Nicer looking version of same calculation:

using LinearAlgebra

x,y,z = normalize!(rand(3), 1) # use 1-norm

Vectors are nice when you want to generate N numbers. But if you specifically want three, you could try with a tuple.

t = ntuple(_->rand(), 3)
x, y, z = t ./ sum(t)

Another interesting option is to use the Dirichlet Distribution:

using Distributions

dimension = 3
α = 1

V = Dirichlet(dimension , α) 


This might be nice if you need to calculate a lot of these combinations because you can do stuff like rand(V,100).


And another option:

diff(begin v = sort!(rand(3)); @inbounds push!(v, 1+v[1]); end)

isn’t so fast, but manifests idea of choosing points on circle of unit circumference and using intervals as the random values.

SUMMARY: DNF’s solution is fastest (least allocations) if dimension is a compile-time fixed small number.

Be carrefull about the density you want.
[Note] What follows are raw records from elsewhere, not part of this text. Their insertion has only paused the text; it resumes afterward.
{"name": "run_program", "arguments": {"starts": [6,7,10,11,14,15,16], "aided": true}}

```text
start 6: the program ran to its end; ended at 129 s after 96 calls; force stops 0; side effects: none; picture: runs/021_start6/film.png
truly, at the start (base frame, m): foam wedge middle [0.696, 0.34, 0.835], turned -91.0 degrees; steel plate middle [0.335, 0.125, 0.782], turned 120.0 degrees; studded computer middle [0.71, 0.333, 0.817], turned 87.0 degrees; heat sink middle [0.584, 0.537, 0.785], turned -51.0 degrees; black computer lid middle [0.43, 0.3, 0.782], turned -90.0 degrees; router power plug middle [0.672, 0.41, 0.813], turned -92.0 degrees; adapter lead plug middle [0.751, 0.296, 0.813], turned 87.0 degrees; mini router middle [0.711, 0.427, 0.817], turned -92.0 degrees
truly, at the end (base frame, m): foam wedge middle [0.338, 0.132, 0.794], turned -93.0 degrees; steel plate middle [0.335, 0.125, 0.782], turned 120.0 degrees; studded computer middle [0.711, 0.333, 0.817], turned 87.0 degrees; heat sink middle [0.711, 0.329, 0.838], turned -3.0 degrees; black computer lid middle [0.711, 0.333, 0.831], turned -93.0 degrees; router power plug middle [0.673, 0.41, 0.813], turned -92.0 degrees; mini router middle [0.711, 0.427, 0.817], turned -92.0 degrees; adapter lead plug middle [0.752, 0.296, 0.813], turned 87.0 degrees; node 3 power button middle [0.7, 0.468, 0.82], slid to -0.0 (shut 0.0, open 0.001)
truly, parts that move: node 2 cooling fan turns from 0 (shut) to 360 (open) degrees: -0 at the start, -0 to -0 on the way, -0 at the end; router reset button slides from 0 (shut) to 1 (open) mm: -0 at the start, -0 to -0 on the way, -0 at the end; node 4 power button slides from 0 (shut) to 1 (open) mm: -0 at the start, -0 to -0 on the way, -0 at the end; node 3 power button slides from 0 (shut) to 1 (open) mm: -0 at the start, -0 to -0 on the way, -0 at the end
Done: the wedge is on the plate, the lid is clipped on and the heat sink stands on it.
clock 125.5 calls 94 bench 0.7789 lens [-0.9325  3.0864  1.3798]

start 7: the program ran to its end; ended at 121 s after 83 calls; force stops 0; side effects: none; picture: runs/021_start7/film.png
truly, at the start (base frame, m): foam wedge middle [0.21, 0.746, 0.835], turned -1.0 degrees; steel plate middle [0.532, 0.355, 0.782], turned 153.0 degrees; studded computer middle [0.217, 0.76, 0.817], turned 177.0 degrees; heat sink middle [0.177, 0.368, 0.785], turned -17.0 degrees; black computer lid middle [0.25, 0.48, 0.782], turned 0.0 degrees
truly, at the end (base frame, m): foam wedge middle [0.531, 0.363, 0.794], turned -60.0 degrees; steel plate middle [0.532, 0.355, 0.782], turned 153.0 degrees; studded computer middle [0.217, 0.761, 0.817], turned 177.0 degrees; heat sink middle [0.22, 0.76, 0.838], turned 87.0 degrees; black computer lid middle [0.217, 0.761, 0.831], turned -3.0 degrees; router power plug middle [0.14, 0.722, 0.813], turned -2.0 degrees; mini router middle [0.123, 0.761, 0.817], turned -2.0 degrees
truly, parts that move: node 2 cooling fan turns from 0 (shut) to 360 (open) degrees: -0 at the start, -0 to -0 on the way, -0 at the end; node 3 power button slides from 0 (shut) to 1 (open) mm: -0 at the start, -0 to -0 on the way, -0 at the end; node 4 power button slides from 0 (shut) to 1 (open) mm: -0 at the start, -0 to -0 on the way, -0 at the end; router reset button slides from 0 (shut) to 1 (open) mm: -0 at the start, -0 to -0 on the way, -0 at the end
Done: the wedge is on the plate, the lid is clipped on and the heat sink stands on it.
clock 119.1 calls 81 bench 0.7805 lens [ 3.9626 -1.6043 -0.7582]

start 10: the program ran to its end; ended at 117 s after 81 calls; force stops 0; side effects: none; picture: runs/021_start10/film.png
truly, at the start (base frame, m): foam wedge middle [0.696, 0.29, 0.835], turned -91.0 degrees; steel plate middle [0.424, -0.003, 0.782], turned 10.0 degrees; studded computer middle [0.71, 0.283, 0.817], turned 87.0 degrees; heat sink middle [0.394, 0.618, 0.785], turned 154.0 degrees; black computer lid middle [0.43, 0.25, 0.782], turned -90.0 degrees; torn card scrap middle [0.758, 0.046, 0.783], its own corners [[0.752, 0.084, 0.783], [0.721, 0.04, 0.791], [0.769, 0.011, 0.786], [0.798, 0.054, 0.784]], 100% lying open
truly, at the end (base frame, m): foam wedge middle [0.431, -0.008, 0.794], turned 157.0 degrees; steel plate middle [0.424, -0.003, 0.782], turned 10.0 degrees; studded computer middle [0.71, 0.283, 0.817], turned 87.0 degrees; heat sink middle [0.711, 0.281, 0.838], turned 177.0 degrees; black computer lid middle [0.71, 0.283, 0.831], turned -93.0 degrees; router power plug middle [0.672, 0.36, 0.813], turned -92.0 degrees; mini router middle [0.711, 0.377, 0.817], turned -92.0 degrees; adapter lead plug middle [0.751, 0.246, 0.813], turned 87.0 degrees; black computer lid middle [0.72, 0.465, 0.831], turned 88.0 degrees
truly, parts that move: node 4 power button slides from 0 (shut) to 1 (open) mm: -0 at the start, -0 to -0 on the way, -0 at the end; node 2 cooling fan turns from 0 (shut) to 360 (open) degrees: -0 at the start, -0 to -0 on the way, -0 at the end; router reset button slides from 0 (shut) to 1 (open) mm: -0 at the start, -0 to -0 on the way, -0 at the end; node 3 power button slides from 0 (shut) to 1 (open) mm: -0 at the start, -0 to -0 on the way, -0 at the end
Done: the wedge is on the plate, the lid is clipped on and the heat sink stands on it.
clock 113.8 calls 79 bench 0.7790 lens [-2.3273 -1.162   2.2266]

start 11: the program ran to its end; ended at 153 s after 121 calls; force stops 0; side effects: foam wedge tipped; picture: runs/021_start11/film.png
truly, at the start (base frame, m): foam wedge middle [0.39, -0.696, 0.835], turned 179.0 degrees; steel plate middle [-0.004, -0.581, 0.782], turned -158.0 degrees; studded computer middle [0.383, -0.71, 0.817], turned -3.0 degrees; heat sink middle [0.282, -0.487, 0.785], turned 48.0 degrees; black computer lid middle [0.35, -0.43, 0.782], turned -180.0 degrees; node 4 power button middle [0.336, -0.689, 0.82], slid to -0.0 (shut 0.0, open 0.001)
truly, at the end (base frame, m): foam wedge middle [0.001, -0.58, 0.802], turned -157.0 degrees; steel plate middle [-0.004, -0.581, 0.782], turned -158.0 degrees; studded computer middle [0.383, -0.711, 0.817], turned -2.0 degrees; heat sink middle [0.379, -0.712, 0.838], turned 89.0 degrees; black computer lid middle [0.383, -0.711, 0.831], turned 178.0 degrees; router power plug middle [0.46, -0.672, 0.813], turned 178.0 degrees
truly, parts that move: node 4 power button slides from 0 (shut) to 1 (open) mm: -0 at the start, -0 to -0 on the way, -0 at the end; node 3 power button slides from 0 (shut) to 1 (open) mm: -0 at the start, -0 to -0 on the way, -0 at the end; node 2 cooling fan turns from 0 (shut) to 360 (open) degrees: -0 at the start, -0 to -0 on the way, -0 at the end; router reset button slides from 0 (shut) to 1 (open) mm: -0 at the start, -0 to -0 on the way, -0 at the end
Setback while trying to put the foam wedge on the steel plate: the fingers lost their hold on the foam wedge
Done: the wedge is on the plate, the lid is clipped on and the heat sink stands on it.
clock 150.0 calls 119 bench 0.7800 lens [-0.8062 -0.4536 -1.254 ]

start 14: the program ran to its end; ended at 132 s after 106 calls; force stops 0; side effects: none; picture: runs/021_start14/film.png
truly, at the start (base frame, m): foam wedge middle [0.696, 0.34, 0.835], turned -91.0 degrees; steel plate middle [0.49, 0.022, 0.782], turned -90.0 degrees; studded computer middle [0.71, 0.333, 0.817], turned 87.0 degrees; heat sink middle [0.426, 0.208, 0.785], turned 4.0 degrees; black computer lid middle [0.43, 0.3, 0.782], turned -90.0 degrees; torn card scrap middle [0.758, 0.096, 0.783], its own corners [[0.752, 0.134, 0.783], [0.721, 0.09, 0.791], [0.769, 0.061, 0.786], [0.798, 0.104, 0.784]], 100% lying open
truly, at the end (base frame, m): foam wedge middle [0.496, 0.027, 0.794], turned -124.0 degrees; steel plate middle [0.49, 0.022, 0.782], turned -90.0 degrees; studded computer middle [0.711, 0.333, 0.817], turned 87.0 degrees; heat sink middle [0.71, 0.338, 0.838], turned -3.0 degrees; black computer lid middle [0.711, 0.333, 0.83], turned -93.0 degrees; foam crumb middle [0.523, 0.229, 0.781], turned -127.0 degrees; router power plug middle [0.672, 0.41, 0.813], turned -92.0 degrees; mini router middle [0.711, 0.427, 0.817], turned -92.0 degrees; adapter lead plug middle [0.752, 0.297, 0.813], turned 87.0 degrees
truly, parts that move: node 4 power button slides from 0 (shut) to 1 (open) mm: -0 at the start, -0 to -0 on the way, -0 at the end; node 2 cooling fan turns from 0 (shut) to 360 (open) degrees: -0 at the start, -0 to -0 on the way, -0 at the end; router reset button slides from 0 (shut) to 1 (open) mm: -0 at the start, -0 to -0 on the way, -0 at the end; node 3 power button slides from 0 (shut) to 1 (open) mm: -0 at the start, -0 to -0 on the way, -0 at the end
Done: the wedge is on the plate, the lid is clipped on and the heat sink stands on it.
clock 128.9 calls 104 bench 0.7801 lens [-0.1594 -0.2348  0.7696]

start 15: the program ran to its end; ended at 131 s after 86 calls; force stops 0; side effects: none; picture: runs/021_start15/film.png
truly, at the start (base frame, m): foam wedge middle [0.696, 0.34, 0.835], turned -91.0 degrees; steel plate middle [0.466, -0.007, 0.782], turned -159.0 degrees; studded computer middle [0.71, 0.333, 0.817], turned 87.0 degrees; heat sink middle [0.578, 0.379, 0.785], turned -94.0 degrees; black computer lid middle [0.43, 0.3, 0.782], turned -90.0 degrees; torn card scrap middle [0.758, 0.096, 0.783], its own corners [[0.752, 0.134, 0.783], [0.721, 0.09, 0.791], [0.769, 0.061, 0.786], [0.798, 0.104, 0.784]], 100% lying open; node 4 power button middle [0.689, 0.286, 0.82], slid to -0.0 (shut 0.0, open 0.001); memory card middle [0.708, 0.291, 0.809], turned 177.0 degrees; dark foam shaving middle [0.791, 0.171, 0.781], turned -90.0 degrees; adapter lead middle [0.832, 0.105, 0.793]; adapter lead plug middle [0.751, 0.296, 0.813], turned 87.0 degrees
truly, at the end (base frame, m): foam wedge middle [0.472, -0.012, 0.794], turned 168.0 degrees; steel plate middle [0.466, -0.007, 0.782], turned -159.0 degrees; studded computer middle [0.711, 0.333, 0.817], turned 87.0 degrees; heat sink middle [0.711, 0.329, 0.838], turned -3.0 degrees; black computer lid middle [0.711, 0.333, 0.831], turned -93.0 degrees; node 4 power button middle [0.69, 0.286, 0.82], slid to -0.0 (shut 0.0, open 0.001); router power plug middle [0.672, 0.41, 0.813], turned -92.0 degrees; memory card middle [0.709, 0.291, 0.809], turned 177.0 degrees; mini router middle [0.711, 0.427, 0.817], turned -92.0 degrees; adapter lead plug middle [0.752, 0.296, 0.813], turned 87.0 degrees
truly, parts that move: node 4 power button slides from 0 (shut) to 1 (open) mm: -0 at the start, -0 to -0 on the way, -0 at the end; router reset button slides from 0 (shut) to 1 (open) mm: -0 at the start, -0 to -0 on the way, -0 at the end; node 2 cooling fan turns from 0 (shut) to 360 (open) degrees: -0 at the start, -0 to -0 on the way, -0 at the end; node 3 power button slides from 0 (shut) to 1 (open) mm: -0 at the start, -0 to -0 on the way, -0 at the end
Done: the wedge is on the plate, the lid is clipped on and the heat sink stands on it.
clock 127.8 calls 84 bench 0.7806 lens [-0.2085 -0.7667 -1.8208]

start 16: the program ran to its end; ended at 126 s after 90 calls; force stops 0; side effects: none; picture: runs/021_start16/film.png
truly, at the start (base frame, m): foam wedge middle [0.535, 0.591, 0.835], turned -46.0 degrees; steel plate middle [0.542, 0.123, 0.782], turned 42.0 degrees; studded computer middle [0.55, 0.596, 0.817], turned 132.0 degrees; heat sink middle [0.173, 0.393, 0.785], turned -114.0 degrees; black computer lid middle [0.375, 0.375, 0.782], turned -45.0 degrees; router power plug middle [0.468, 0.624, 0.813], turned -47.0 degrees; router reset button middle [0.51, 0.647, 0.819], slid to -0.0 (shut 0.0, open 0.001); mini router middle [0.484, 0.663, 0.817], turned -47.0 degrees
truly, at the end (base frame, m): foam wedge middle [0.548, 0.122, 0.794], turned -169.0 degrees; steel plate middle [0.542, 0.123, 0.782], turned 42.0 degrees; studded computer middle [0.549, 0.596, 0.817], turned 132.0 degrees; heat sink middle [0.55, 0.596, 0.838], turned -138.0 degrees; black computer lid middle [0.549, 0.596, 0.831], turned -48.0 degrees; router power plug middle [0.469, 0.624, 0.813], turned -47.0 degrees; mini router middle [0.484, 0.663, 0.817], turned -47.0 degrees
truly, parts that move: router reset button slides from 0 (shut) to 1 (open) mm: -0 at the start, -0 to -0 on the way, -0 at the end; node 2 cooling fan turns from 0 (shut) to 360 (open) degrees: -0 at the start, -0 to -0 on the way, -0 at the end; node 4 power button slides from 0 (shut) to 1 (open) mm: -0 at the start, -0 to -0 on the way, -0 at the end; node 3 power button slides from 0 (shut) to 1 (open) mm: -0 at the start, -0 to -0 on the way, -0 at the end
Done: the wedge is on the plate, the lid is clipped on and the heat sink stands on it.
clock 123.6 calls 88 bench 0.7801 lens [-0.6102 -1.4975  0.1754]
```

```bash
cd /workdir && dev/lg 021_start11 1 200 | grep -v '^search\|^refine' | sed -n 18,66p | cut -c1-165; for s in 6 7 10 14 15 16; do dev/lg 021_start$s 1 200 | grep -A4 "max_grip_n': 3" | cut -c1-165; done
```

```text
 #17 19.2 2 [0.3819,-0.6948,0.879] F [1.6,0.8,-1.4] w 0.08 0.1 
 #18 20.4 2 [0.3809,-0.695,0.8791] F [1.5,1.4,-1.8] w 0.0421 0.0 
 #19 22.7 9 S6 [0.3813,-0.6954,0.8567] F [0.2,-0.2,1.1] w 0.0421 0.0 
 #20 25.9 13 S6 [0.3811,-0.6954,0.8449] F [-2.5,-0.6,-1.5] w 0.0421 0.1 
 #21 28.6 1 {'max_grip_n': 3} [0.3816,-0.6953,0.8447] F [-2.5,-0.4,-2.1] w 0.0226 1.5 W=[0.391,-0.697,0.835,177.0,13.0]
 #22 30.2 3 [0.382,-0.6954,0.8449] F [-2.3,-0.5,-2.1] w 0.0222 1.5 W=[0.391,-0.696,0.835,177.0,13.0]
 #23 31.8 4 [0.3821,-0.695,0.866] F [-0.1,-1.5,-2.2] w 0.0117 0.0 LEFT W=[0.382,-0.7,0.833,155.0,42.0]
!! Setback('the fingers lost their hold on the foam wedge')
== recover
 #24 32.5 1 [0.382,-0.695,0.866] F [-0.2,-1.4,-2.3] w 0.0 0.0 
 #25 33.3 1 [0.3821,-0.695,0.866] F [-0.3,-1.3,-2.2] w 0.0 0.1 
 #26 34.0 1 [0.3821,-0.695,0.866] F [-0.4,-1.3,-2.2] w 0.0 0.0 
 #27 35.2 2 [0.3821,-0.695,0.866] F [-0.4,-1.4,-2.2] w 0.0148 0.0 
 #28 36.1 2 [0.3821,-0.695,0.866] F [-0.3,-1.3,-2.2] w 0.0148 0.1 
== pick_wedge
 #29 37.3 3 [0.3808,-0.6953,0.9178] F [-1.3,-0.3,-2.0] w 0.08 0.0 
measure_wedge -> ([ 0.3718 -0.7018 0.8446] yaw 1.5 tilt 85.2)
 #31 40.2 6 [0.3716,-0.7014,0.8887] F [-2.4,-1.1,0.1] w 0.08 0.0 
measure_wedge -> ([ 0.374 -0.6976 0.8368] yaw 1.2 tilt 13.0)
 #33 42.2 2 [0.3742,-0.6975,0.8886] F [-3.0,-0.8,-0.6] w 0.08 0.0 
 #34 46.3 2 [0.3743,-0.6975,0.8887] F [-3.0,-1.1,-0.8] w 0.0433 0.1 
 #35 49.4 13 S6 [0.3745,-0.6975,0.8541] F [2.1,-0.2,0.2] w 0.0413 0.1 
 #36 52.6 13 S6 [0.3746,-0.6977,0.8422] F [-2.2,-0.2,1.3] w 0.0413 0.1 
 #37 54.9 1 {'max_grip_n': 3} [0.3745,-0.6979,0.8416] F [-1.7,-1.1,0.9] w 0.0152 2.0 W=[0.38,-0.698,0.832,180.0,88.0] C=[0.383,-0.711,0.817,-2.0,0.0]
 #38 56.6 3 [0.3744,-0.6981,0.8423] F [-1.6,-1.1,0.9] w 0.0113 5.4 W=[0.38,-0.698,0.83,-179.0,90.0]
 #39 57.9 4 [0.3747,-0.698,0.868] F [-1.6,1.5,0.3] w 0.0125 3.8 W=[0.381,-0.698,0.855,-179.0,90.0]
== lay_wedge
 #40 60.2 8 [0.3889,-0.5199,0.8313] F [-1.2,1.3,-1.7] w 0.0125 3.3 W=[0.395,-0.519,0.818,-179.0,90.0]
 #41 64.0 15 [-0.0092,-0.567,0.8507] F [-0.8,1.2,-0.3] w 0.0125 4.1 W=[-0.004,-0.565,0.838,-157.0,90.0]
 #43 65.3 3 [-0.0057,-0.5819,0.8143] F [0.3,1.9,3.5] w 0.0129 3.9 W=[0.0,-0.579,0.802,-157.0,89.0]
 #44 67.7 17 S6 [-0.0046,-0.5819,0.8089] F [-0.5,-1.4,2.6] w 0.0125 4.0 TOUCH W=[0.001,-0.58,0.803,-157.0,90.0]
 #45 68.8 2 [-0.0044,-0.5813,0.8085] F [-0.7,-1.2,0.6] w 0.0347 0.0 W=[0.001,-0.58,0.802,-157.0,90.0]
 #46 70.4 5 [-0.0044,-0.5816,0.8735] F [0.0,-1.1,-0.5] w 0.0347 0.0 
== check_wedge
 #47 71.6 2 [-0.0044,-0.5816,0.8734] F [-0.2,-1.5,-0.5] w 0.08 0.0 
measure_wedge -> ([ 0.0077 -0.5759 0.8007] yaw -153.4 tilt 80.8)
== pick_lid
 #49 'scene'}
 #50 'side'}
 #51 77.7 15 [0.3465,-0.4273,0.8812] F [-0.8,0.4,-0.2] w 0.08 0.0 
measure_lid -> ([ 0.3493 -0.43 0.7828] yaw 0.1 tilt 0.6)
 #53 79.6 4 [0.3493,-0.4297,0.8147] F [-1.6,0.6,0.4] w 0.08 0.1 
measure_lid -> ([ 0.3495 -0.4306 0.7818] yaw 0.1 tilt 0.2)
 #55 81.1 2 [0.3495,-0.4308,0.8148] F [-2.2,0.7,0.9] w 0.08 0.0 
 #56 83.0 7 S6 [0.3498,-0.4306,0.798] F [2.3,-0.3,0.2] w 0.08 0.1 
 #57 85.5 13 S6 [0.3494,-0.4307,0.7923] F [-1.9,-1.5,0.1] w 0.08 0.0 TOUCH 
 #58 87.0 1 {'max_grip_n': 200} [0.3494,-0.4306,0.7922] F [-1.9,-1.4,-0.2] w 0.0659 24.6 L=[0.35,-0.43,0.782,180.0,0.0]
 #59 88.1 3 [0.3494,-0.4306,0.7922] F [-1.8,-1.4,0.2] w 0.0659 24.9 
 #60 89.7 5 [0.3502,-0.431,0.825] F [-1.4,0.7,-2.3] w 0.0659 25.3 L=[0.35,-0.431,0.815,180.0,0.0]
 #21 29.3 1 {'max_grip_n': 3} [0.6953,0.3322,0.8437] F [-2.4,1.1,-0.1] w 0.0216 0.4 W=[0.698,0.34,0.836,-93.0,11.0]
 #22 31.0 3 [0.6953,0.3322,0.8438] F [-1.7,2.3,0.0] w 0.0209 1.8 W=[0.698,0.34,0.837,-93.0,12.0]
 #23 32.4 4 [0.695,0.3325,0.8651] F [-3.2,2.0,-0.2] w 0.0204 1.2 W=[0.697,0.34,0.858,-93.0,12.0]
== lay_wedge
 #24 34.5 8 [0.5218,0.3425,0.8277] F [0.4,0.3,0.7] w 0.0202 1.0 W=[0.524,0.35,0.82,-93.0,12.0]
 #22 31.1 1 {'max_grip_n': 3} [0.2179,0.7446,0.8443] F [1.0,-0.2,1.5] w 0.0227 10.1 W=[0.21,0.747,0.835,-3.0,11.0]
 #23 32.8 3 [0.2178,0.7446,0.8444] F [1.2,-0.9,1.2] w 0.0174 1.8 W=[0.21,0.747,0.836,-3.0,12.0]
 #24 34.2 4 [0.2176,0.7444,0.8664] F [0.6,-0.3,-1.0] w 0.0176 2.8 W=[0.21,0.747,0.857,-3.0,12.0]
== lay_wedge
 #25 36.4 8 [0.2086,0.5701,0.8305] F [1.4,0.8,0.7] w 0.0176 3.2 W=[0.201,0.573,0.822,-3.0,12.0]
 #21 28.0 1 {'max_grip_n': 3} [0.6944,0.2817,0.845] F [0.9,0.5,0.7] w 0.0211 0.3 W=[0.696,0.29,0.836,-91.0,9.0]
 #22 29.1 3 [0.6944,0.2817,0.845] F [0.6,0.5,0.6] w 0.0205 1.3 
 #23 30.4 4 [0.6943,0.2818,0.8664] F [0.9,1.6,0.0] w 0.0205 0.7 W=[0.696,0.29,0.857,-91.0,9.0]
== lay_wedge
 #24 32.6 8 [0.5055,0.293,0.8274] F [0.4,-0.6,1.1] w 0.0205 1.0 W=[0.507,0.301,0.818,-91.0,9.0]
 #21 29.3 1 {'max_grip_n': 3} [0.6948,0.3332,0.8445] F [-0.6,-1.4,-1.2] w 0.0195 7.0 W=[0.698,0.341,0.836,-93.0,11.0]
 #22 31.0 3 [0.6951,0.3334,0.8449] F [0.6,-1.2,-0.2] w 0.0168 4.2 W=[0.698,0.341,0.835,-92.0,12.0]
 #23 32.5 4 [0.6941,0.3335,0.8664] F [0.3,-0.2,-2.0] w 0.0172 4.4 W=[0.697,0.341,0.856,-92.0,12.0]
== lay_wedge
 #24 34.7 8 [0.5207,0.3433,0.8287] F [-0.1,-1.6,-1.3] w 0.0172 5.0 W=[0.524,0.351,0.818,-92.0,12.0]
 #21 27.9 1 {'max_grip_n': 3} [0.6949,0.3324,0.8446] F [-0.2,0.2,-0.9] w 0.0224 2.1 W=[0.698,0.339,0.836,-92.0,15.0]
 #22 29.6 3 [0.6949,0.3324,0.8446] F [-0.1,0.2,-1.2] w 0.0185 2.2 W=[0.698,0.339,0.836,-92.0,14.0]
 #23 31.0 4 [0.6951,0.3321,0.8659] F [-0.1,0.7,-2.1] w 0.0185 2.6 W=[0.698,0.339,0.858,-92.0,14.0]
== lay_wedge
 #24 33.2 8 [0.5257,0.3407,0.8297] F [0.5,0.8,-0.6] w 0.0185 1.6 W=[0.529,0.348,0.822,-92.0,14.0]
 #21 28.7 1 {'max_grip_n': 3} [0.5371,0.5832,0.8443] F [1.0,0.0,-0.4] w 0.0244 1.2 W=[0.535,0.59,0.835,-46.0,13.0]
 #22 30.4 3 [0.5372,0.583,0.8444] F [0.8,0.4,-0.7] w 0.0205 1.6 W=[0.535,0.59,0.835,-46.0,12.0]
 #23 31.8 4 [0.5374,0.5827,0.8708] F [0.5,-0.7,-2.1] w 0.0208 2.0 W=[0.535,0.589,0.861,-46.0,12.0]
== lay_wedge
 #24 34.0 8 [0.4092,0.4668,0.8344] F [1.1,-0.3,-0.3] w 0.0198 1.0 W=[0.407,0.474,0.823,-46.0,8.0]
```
The Dirichlet is not the same as normalizing a uniform vector.

In fact, this Dirichlet is the uniform distribution over the simplex, While normalizing a vector of rand() is not (if I recall correctly).

You can have the same result (uniformity over the simplex) by sampling like that :

u = .-log.(rand(3))
u ./= sum(u)

The negative sign is coming from the equations and may be removed.


Ah very true, transforming random numbers can be very tricky. I generated 100,000 random triplets for each method and plotted their distributions:





Taking a uniform set of numbers and dividing by their sum appears to bias the numbers toward the mean of 1/3. The diff() method suggested by @Dan also produces a different distribution. Very interesting.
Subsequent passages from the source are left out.